Die zu Anfang des letzten Jahrhunderts begonnene Ausgabe Sämtlicher Schriften und Briefe von Gottfried Wilhelm Leibniz (Akademie-Ausgabe) vermittelt bereits durch ihre Gliederung in acht Reihen im äußeren Erscheinungsbild einen Eindruck von der Vielfältigkeit des in ihr edierten und der Forschung zur Verfügung gestellten Materials. Von den acht Reihen ist allerdings eine noch nicht richtig begonnen worden, die gleich zwei Aspekten des universalen Geistes gewidmet ist, die Reihe V mit Leibniz’ Historischen und sprachwissenschaftlichen Schriften. Nun soll diese letzte Lücke geschlossen werden.
Im Mittelpunkt der Reihe V wird Leibniz’ Opus historicum stehen.
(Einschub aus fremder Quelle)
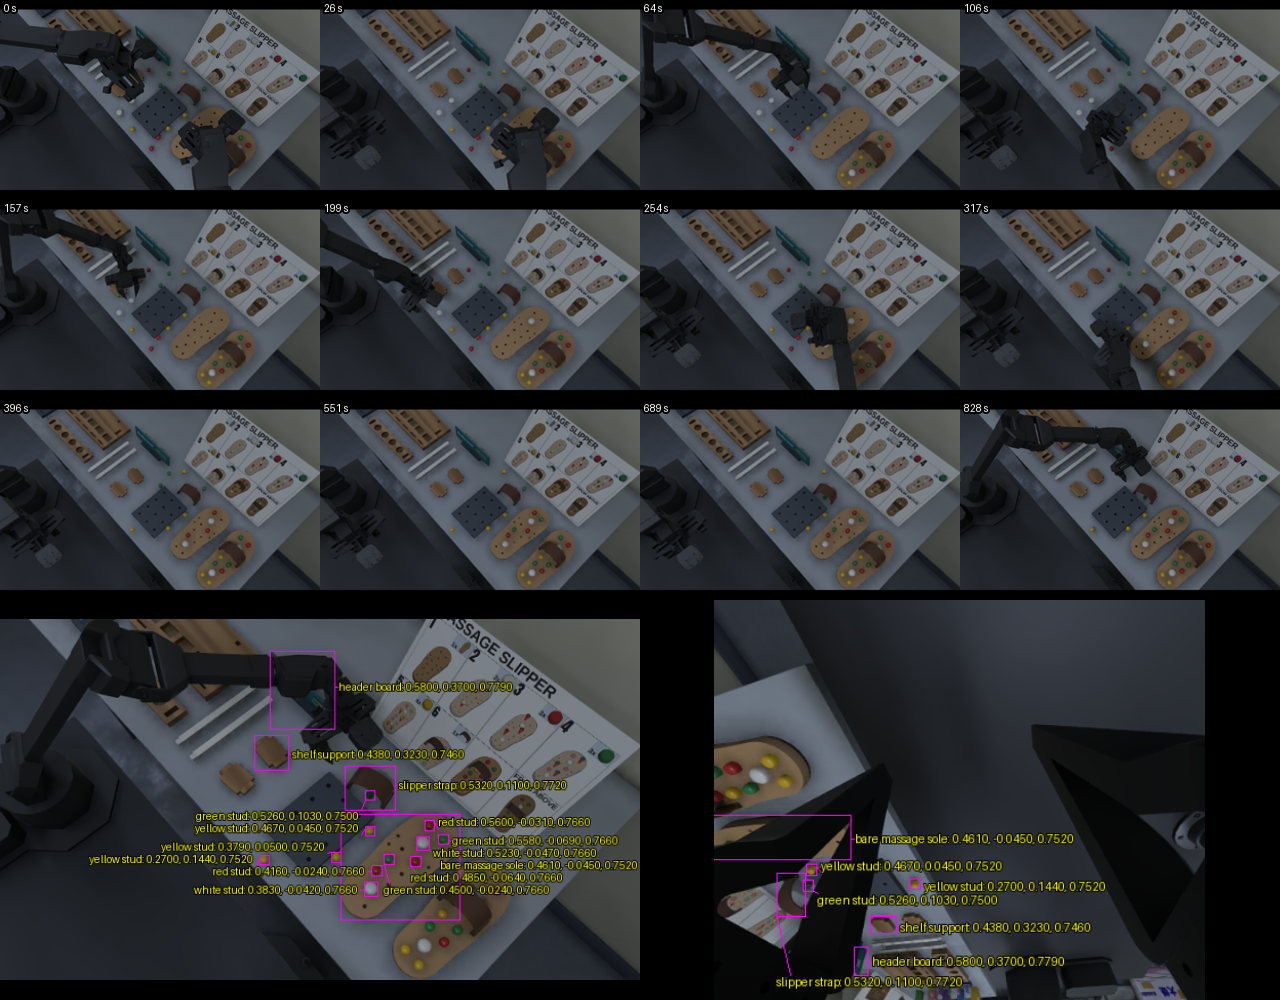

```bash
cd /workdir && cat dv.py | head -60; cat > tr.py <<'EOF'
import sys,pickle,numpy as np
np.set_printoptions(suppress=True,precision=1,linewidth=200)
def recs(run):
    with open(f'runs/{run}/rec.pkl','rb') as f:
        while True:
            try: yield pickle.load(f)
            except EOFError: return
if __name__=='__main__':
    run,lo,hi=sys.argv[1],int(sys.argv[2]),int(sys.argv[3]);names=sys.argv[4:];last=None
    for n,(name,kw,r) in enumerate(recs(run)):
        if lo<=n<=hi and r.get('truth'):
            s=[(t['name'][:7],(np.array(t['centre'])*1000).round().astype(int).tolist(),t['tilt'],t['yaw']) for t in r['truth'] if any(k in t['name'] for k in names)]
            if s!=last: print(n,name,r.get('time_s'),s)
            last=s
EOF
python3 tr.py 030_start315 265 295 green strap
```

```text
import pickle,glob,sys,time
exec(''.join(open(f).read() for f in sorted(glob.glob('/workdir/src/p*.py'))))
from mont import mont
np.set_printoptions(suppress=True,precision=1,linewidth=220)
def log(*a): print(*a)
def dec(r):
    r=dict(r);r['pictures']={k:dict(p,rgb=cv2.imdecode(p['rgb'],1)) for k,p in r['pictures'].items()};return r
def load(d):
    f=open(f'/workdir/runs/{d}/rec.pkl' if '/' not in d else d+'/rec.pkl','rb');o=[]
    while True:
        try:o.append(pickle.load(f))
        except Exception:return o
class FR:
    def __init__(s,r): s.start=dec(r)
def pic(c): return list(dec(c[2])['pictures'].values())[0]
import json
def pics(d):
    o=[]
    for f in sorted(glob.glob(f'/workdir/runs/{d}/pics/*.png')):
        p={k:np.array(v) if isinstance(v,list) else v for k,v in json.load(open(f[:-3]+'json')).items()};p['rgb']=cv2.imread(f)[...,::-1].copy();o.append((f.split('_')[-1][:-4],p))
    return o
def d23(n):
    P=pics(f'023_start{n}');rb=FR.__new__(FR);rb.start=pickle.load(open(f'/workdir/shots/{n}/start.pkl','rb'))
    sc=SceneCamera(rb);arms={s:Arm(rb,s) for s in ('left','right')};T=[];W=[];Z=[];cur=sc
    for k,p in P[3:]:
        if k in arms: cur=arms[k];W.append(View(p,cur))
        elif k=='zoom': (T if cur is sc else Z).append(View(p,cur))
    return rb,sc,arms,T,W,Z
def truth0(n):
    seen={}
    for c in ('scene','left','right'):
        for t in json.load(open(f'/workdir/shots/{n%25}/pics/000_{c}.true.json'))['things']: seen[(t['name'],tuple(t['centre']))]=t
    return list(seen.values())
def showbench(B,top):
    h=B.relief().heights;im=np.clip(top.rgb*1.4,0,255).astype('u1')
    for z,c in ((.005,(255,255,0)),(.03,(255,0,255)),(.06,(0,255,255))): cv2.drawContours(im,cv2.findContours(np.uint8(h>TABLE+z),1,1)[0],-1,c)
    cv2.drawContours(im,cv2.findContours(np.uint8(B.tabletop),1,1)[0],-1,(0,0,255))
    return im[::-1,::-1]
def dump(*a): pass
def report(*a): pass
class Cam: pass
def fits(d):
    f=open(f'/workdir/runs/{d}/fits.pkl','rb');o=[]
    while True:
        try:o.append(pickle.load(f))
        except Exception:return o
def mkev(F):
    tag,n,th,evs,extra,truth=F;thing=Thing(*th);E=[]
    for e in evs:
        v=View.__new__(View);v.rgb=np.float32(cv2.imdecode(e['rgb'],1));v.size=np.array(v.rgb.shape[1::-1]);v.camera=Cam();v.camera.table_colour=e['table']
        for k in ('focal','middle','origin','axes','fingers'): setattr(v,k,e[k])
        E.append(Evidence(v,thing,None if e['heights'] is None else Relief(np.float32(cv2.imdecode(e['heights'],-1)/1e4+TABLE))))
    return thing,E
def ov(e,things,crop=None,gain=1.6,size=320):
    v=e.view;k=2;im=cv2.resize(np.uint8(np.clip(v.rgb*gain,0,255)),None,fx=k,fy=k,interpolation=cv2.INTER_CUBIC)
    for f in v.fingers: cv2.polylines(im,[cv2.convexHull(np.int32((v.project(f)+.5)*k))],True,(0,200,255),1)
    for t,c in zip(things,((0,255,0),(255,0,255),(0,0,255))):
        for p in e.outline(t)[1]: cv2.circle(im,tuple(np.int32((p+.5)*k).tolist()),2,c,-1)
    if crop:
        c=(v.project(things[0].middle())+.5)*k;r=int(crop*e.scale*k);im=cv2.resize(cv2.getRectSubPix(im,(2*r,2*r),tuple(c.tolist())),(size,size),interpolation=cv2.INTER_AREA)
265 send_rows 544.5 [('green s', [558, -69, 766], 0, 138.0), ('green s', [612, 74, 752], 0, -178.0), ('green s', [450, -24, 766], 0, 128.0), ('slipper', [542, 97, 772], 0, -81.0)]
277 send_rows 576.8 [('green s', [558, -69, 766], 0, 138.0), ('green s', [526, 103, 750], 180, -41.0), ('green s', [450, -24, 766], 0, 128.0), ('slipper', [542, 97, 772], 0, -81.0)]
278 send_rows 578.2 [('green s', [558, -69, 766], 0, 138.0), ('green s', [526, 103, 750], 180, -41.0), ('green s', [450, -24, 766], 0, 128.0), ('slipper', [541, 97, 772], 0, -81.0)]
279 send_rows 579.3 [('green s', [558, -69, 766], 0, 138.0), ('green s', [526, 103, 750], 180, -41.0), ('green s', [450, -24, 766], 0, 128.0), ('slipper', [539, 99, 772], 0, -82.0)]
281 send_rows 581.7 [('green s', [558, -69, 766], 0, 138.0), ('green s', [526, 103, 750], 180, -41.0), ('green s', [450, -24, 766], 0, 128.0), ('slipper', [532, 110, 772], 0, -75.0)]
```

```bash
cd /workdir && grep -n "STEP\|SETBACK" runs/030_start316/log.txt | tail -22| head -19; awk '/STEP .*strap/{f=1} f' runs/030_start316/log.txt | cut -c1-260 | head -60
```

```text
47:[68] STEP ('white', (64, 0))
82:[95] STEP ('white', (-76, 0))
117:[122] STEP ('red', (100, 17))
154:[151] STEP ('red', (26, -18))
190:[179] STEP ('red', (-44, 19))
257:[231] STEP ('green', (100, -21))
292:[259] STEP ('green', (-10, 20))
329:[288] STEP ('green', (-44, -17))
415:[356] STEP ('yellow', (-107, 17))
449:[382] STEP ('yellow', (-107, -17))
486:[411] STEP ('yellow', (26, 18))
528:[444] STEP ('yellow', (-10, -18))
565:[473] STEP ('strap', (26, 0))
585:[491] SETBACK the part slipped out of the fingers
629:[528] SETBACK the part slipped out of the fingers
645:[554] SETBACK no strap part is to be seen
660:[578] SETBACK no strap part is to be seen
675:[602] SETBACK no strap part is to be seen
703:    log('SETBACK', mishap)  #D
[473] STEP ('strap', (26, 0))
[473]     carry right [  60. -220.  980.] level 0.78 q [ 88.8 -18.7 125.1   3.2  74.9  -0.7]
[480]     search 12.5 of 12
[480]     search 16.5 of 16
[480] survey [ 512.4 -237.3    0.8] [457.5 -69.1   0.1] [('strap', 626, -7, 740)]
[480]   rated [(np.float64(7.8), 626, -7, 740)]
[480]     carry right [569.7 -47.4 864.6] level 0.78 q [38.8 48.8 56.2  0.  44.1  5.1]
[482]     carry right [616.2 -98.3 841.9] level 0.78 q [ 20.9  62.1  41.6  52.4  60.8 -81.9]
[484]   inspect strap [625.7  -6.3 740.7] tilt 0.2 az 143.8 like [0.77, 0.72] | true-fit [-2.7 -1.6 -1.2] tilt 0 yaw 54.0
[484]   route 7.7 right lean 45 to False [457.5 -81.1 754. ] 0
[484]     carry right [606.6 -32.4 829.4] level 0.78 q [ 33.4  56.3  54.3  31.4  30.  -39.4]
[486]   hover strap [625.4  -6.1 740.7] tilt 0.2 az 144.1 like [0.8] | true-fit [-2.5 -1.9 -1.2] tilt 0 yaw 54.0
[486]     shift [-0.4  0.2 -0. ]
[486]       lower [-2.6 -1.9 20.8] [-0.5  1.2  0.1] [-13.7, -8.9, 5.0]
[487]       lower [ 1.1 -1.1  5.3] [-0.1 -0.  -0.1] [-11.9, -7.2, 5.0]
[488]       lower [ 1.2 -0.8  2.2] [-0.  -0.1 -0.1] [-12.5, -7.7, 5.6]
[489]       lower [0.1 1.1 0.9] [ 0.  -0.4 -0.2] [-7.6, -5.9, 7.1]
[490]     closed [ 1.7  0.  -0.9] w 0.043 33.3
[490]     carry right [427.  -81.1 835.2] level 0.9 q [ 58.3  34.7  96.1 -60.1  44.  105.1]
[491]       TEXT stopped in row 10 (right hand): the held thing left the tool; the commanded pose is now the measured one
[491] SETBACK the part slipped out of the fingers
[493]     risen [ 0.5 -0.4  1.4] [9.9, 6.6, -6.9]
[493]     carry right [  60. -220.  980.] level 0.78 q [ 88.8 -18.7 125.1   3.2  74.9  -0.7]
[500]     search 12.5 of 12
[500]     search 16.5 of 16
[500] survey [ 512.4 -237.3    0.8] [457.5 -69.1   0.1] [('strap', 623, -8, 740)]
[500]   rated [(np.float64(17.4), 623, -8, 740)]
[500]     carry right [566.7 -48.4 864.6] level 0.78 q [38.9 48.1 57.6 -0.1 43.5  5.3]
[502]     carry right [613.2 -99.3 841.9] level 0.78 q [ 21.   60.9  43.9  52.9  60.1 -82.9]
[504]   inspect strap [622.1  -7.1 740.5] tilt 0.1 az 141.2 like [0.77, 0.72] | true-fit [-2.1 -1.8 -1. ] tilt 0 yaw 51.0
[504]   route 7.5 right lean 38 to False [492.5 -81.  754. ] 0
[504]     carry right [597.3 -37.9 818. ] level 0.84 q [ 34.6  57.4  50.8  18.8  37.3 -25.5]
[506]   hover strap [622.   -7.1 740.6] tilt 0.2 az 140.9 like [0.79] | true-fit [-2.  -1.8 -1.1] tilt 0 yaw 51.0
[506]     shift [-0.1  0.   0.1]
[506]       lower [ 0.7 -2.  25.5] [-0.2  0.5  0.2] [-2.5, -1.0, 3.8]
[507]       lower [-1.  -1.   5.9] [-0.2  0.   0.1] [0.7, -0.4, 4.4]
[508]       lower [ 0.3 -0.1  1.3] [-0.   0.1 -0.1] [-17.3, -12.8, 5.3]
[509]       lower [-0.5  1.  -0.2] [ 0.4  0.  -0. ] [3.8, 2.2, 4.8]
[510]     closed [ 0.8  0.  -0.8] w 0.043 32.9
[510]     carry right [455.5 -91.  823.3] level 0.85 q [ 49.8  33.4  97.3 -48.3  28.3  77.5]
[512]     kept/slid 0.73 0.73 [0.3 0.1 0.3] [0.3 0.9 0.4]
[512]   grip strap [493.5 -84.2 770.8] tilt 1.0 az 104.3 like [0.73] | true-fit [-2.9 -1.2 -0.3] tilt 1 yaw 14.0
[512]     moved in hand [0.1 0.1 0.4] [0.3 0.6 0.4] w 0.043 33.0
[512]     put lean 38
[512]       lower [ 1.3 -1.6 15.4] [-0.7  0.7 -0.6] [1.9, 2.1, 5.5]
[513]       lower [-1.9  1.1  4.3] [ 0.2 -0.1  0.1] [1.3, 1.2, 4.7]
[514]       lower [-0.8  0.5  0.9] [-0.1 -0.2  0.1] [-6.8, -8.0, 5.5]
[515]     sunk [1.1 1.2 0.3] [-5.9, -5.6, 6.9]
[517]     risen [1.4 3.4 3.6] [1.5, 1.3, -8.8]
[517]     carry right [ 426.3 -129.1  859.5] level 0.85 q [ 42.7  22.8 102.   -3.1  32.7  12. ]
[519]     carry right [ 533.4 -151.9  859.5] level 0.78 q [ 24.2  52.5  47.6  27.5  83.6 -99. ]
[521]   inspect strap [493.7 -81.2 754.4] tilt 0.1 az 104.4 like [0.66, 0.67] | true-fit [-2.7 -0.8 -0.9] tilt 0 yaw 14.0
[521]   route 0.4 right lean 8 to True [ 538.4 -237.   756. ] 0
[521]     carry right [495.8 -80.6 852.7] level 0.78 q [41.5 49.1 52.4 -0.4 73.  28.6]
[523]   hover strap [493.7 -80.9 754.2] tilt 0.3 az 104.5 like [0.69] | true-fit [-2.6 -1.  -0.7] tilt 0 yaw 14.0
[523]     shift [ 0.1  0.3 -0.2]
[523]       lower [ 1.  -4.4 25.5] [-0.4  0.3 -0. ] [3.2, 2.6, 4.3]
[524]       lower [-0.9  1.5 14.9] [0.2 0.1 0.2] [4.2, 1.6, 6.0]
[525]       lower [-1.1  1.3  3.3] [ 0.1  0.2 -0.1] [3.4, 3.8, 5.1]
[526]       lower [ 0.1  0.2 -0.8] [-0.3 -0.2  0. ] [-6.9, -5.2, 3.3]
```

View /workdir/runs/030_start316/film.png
Mit einer Geschichte des Welfenhauses beauftragt, hatte Leibniz begonnen, ein großangelegtes Werk zu erarbeiten, das mit der Erdgeschichte einsetzen und über die schriftlose Frühzeit der Menschheit zum Mittelalter bis in seine Gegenwart reichen sollte. Dieses Opus historicum ist unvollendet geblieben. Lediglich einzelne seiner Teile und begleitende Arbeiten sind zu Lebzeiten und vor allem postum erschienen. Die sehr umfangreichen, in drei Jahrzehnten entstandenen Vorarbeiten sind dagegen fast ausnahmslos noch ungedruckt. Dabei handelt es sich um Marginalien, Exzerpte (auch seiner Mitarbeiter), Entwürfe und Notizen unterschiedlichster Art, darunter allein ungefähr 4.000 Zettel. Dieses Arbeitsmaterial eröffnet einmalige Einblicke in die Praxis frühneuzeitlicher Gelehrsamkeit.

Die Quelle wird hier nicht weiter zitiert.